Ottawa resident Carla Hortega remembers what life was like prior to using medically prescribed marijuana.
With the pain from fibromyalgia, she couldn't get out of bed.
The pain medications she was taking weren't helping. They made her feel more and more like a zombie.
"I'd take a broom and bang it on the wall when I needed someone to bring me something from bed, that's how bad it got," Hortega said. "After I started using marijuana, it changed my life for the better."
Crediting the daily doses for suppressing her pain and improving her mood, she has since earned a degree in complementary and alternative health.
In 20 days, recreational marijuana will be legal in Illinois.
Long lines are expected as soon as Jan. 1 outside marijuana dispensaries, including the Verilife dispensary in Ottawa, as demand is expected to grow from 80,000 medical marijuana patients in Illinois to about 750,000 recreational consumers.
The Ottawa store has served medical marijuana patients, such as Hortega, since it opened in November 2015. The state has given the store the go ahead at the first of the year to sell recreational marijuana as well.
Cannabis patient advocate and wellness specialist Kalee Hooghkirk, of Full Spektrum Services, is worried dispensaries will run out of products needed to treat medical conditions from the increased demand of new recreational users.
"Already in the last two months, we've seen shortages across the state," she said as dispensaries prepare for recreational use.
Medical marijuana differs from recreational use in many ways, specifically because it is tailored to an individual.
Hortega said there are different strains of marijuana — ones designed for daytime or evening uses — as well as options, such as edibles and creams, to go along with smoking materials.
"There's a lot to choose from, and patients know what works best for them," Hortega said. "There's a little bit of a worry that certain varieties will run out on them."
While Verilife sent an email to medical marijuana patients saying they can avoid lines by traveling 90 minutes to its Arlington Heights dispensary, which is only allowed to sell medical marijuana, Verilife officials do not expect patients to have any issues in Ottawa.
A Verilife spokesman said the state statute is clear both cultivators and dispensaries must prioritize medical patients by ensuring the same array and quantity of marijuana products available before Jan. 1.
"We anticipate ensuring a smooth purchasing process for patients — no lines, no taxes, and no shortages," said Jeremy Unruh, of Verilife. "Our program was premised on bringing relief to those Illinois patients who need it most, and for whom traditional medicine isn't working as anticipated. The adult use law may have expanded accessibility, but it didn't cure cancer or abolish epilepsy. Our first responsibility will always be to our medical patients. That, you can take to the bank."
The state also enacted standards saying dispensaries can only sell recreational marijuana bought after Dec. 1.
Hooghkirk said she wishes the state would have delayed the start of recreational sales to avoid any adverse effects on patients.

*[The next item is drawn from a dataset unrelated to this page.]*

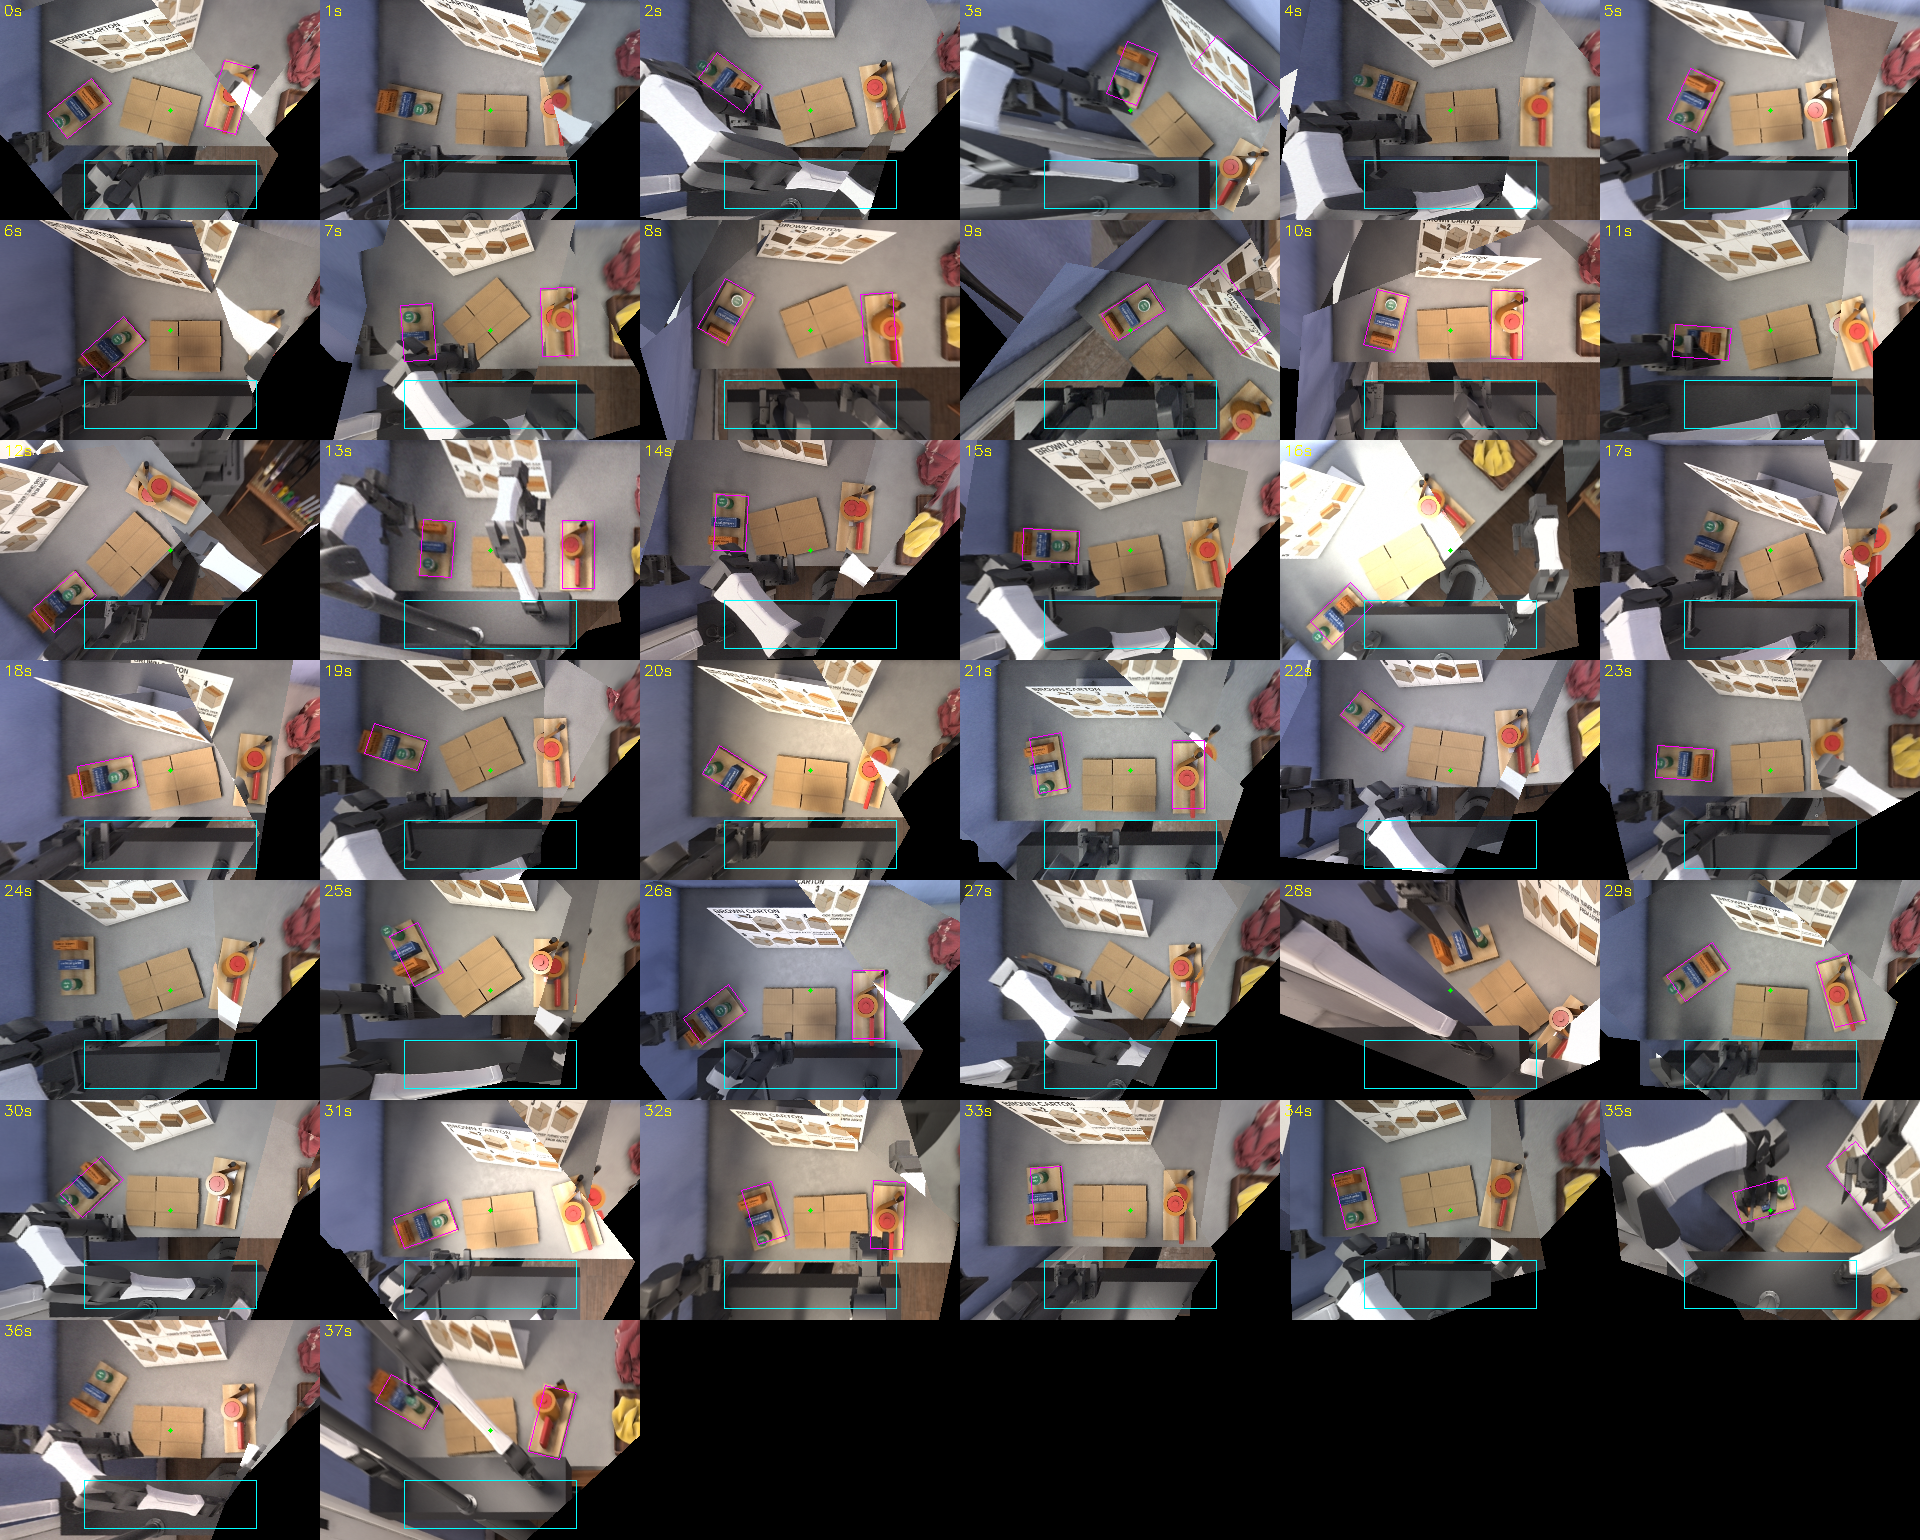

"If dispensaries are basing the benchmark on the supply from August through December, that could be problematic, because it's already gotten harder for patients to get what they need," said Hooghkirk, who is questioning why shortages are happening before recreational sales begin. Though she's critical of the explanation, cannabis organizations have said allowing medical marijuana to be prescribed as an opioid alternative has caused more patients than expected, taxing supplies.
Still, Hooghkirk said she wants to teach patients to grow their own marijuana plants. Under state law, patients are allowed to grow up to five plants.
Hortega said she would like to learn.
"I know a lot of patients are considering growing their own, especially if there are any issues at dispensaries," she said.
Hortega is hopeful recreational legalization will make marijuana more accessible to those who don't qualify for prescriptions but may benefit from its effects.
"There are a lot of conditions not on the official list to qualify for a prescription," Hortega said.
Hooghkirk said it's important to remember the experience of buying recreational marijuana will be quite different than going into a dispensary with a prescription.
"It will be more like a liquor store transaction than going to a pharmacist," Hooghkirk said.
Similar to Hortega, Amy Adams Peterson, of Ottawa, and JoAnn Fitzgerald, of Marseilles, both improved their quality of life by using prescribed marijuana.
Peterson uses marijuana to treat endometriosis and fibromyalgia. She said using marijuana as an oil limits the psychoactive effects she felt taking other prescription painkillers.
"Every day is different and with marijuana, you have the ability to treat yourself accordingly," Peterson said. "It took me six months to a year to nail down how to medicate myself, but now I have it down to a science."
Fitzgerald uses marijuana to treat the volume of pain she has from autoimmune diseases.
All three of them agree legalizing marijuana for recreational use can be a positive step toward crushing the stigma that goes with marijuana use.
"I think it will make people more educated and informed about marijuana, and how it can help people avoid addiction, or help with epilepsy or seizures," Peterson said.
Fitzgerald said: "I think it's another step toward legalization everywhere."